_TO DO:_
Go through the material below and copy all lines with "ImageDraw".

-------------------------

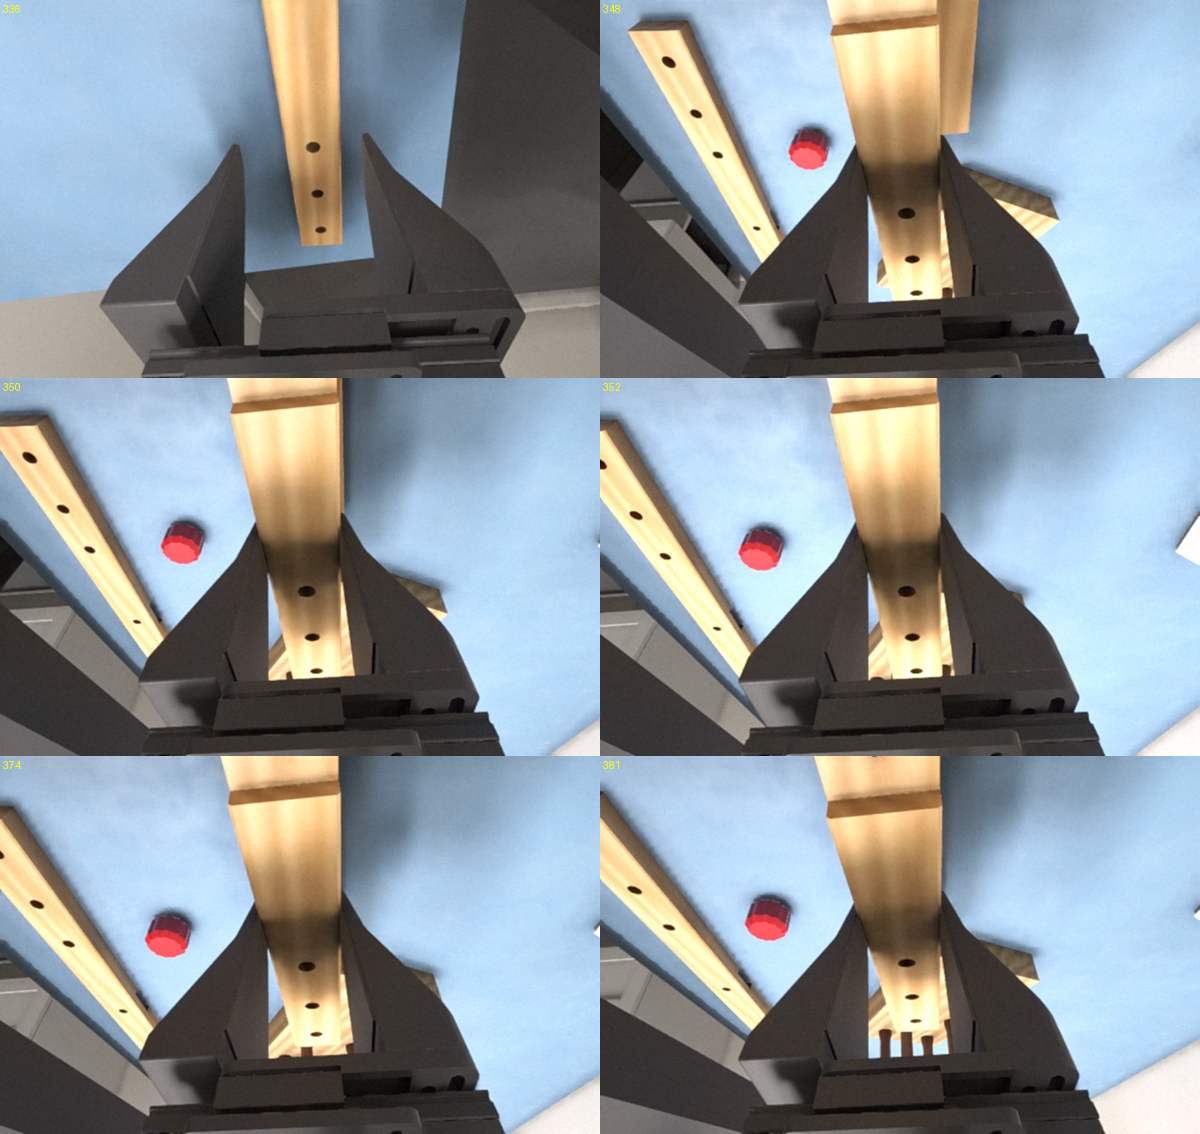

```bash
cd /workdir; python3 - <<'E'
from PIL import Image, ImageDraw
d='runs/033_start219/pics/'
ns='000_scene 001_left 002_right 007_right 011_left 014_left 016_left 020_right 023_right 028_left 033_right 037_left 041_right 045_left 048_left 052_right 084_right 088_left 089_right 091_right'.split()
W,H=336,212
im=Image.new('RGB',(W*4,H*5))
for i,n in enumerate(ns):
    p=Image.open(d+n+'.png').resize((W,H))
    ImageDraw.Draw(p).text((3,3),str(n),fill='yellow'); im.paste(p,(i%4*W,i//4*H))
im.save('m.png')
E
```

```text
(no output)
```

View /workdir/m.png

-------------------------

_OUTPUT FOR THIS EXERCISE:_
from PIL import Image, ImageDraw
    ImageDraw.Draw(p).text((3,3),str(n),fill='yellow'); im.paste(p,(i%4*W,i//4*H))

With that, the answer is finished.